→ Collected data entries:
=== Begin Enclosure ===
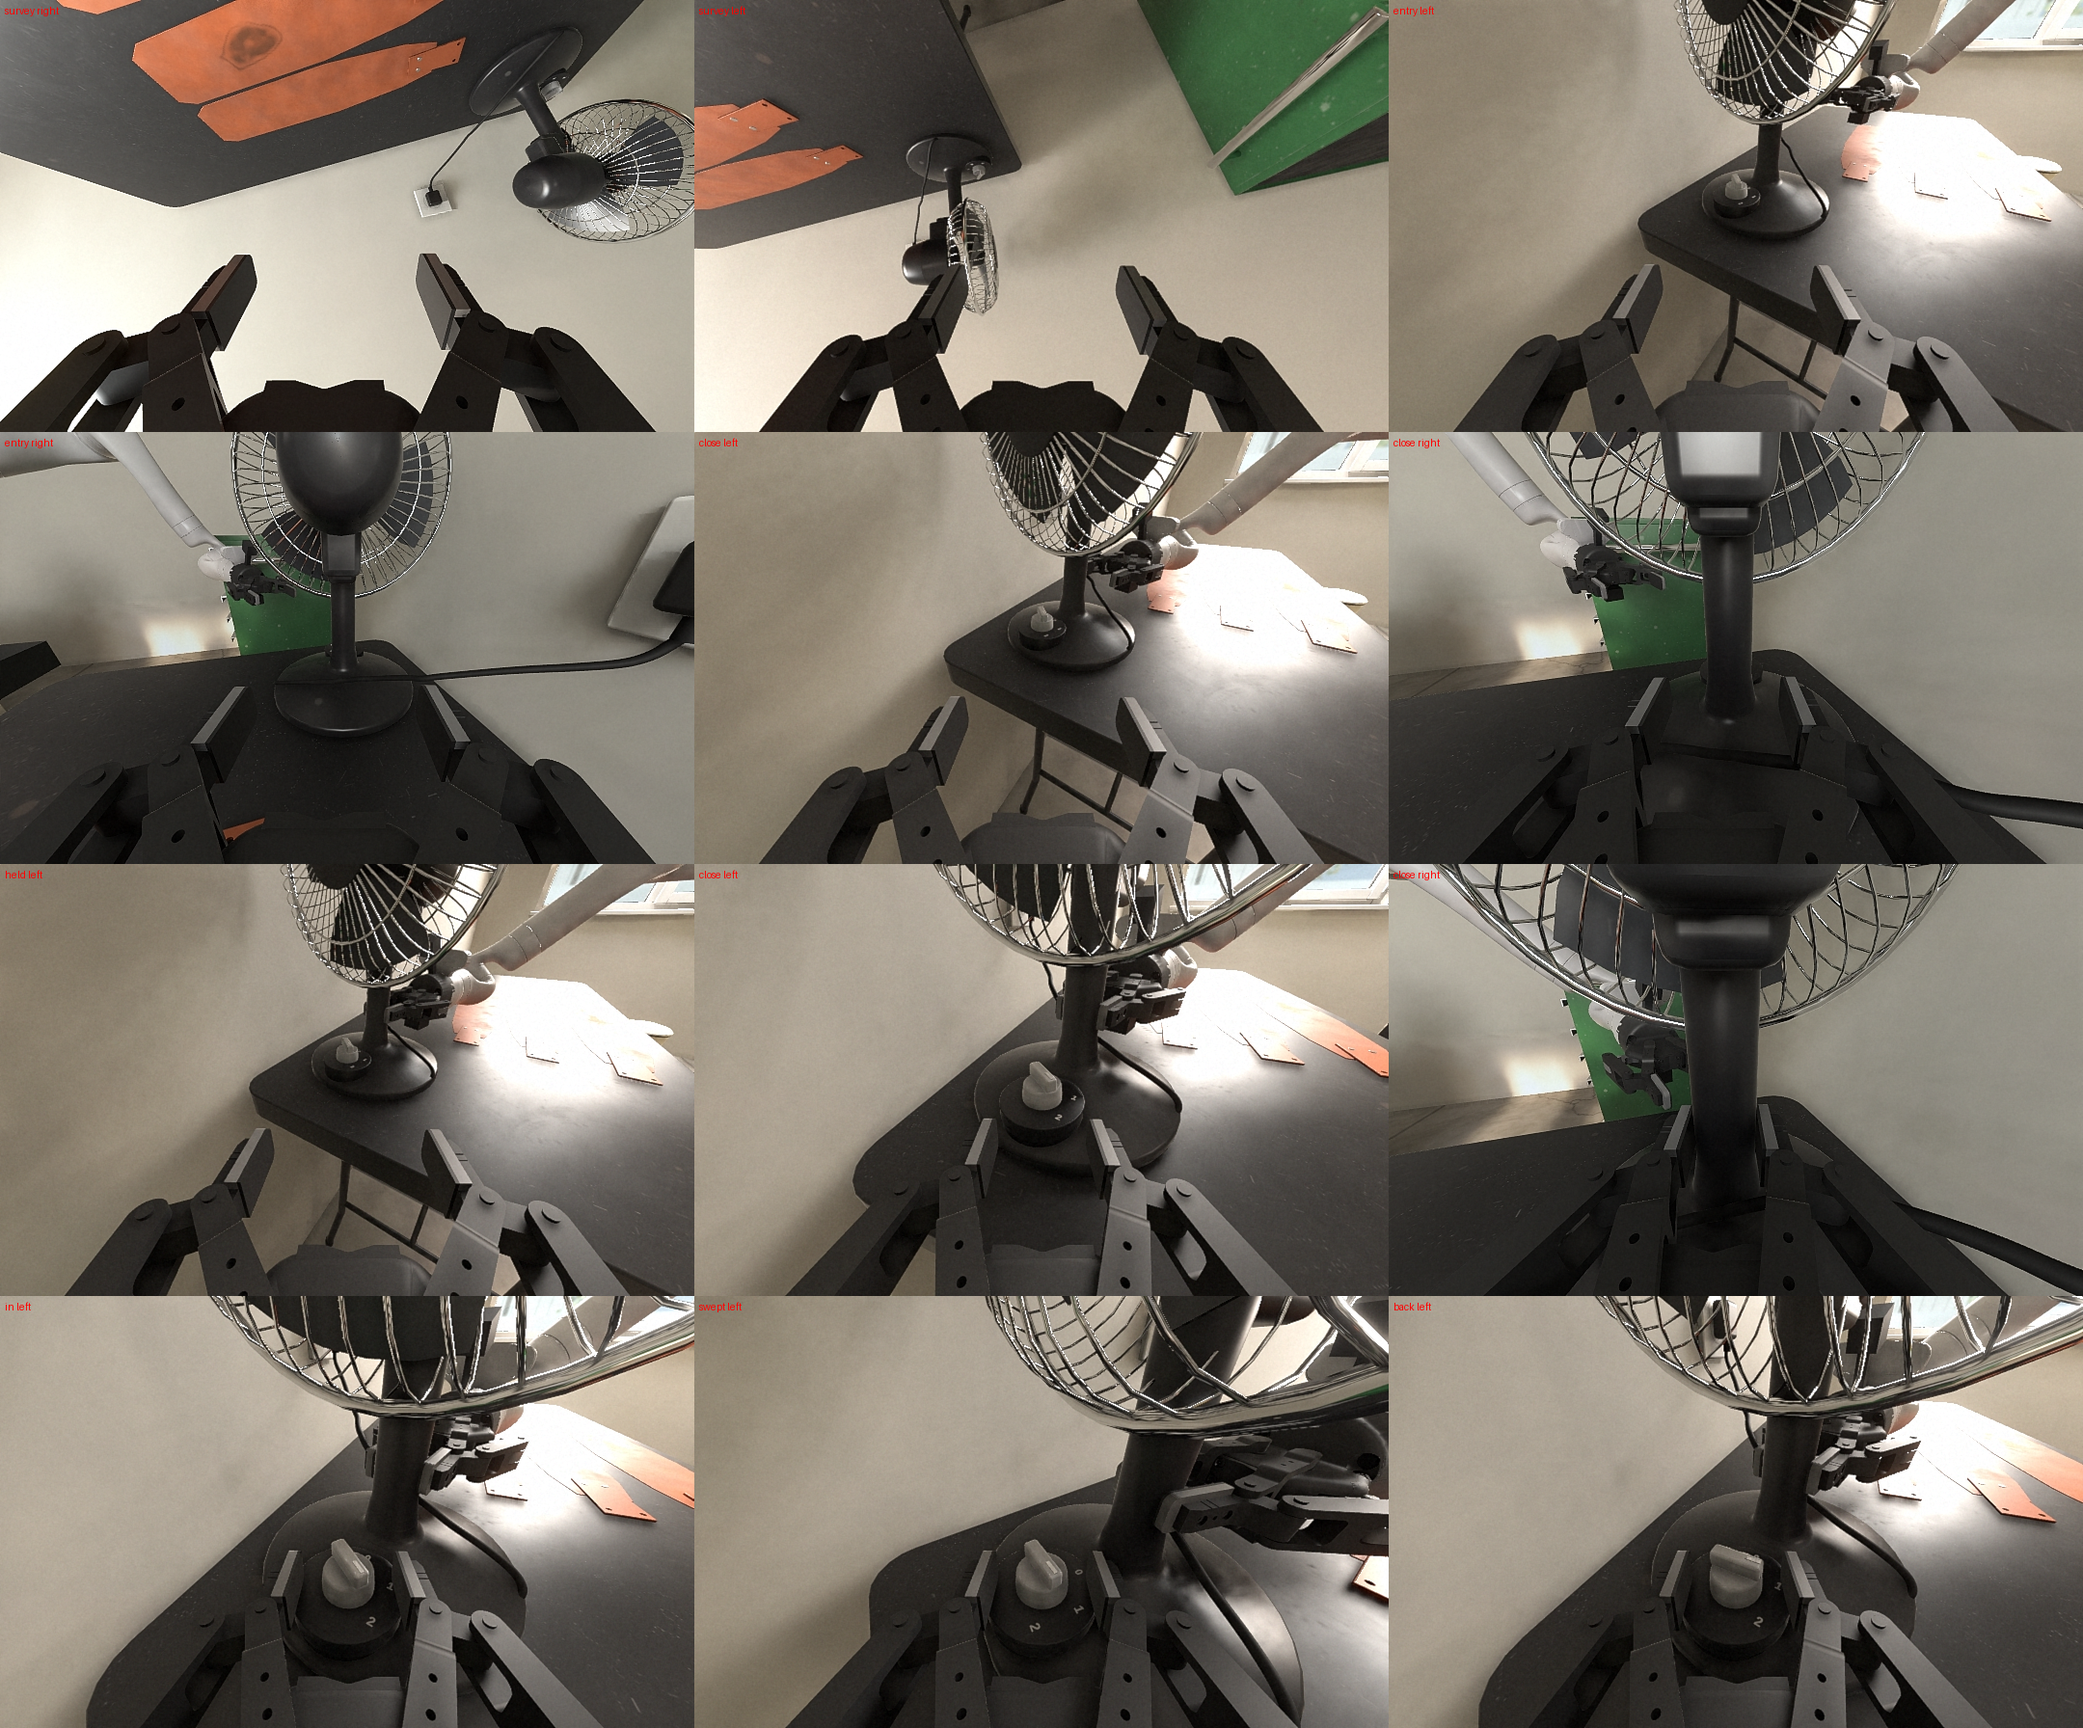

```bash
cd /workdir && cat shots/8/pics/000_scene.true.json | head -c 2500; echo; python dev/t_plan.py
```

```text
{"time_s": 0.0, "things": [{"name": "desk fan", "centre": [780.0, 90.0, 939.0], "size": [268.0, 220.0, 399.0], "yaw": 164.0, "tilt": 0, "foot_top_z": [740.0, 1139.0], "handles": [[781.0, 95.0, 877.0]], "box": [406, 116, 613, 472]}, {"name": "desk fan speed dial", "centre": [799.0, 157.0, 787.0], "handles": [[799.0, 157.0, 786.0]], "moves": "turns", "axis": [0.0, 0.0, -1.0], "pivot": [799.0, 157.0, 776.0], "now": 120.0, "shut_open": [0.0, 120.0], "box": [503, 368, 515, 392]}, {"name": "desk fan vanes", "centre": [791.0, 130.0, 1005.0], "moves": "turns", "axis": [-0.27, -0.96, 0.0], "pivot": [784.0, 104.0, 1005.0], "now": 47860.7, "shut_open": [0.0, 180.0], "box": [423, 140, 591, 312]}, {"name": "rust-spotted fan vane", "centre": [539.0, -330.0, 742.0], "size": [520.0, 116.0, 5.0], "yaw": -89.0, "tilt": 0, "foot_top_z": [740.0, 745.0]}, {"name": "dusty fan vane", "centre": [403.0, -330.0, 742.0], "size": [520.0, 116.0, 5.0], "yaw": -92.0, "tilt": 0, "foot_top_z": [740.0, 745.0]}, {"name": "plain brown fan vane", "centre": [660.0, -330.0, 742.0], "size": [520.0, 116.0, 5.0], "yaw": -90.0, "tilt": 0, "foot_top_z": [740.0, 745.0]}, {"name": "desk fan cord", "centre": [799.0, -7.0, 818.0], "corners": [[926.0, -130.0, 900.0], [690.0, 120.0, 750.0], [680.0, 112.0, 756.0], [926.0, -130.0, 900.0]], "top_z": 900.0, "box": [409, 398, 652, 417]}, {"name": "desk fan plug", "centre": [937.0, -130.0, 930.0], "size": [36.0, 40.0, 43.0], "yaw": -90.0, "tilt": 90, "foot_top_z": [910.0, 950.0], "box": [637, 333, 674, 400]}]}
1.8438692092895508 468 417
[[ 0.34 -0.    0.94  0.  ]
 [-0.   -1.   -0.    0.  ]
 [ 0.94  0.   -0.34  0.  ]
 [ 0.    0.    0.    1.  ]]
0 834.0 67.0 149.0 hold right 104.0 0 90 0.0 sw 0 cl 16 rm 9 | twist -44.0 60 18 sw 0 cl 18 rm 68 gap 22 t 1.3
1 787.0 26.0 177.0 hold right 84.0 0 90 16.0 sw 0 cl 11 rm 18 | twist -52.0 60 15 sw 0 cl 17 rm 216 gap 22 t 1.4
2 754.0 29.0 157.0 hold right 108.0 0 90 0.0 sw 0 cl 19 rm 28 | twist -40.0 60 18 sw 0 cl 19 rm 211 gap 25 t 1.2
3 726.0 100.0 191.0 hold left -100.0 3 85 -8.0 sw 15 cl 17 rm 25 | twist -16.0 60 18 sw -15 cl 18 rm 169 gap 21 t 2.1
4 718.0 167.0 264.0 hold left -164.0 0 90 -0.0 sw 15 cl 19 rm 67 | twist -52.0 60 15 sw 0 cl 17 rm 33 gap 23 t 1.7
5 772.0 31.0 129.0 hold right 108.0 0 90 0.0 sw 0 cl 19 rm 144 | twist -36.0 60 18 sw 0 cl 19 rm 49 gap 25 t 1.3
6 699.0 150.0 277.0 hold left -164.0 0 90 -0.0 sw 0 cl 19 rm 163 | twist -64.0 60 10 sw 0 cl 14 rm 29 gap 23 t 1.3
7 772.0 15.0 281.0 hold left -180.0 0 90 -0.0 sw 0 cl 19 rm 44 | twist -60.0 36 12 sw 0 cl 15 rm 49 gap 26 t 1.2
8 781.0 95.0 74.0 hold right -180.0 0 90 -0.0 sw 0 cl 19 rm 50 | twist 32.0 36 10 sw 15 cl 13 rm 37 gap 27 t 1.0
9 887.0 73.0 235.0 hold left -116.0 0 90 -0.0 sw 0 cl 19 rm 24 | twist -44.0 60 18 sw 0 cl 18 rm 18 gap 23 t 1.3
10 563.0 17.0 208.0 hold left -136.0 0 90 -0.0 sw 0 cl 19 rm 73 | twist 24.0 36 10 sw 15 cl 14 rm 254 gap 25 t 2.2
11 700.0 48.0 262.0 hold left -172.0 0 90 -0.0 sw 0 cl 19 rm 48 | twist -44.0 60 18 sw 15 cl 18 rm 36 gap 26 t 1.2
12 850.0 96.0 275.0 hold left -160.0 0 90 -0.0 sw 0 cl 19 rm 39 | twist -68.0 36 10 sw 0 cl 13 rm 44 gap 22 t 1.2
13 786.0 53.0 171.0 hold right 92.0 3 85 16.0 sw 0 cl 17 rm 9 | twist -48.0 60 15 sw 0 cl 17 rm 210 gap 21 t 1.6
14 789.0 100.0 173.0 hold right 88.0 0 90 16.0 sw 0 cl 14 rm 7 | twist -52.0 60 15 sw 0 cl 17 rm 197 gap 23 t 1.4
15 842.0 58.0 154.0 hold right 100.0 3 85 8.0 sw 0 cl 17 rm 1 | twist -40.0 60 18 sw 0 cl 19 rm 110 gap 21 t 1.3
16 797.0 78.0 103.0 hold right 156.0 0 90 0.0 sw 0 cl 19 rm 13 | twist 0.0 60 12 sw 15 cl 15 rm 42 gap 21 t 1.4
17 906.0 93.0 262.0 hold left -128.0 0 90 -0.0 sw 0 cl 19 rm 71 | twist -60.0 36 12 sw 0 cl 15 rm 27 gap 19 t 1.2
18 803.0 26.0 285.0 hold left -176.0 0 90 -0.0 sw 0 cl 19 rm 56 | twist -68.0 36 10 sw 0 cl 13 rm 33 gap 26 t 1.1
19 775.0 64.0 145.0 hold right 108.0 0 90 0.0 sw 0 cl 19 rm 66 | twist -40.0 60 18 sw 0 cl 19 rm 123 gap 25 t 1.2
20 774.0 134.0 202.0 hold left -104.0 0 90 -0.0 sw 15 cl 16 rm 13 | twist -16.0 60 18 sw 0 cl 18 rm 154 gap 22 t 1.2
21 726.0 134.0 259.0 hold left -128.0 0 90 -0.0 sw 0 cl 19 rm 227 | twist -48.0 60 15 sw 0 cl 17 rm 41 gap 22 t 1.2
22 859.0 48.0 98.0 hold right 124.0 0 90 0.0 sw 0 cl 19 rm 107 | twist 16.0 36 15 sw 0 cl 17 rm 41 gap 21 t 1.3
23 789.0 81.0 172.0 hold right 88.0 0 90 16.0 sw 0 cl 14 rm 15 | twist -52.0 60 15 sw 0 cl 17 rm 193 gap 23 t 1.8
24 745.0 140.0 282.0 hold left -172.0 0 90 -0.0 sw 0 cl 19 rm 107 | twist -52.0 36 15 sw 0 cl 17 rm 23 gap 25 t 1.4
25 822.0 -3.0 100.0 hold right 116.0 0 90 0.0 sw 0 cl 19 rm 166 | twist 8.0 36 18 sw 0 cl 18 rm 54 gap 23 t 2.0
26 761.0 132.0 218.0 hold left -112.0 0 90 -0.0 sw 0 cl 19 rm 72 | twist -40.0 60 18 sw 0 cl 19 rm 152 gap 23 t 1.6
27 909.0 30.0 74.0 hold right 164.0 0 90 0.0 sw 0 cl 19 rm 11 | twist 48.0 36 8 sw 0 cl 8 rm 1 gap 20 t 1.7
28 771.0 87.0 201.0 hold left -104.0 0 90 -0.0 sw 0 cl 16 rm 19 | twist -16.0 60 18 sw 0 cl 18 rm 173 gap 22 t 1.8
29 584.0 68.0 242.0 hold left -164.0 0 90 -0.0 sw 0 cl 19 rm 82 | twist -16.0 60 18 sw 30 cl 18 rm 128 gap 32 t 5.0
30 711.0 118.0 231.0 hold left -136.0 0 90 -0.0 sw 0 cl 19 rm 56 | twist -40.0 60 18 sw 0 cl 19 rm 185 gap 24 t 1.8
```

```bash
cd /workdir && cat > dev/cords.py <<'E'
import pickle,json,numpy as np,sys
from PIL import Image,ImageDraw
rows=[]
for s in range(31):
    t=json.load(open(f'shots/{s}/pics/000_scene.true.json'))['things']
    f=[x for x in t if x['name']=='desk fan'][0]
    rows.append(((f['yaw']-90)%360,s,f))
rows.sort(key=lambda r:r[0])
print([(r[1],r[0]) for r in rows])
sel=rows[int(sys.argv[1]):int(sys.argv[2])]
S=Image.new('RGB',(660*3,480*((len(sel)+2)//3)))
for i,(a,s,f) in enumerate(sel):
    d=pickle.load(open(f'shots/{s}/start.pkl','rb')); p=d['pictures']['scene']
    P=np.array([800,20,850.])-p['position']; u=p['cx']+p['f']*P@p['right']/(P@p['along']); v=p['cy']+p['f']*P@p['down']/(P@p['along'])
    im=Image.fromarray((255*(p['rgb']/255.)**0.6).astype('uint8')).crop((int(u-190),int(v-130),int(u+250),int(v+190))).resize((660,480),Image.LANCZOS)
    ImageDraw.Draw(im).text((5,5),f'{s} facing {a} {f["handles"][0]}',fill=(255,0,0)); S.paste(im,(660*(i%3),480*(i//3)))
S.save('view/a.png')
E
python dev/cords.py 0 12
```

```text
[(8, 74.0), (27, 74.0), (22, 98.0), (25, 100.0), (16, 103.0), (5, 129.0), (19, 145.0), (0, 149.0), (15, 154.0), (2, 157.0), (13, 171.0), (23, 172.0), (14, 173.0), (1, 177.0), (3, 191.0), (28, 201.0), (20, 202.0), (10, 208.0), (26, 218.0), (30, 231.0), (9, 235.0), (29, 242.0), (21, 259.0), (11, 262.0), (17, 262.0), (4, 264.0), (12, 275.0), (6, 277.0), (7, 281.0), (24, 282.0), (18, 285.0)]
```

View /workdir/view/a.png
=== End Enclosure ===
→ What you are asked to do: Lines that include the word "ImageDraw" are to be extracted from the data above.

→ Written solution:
from PIL import Image,ImageDraw
    ImageDraw.Draw(im).text((5,5),f'{s} facing {a} {f["handles"][0]}',fill=(255,0,0)); S.paste(im,(660*(i%3),480*(i//3)))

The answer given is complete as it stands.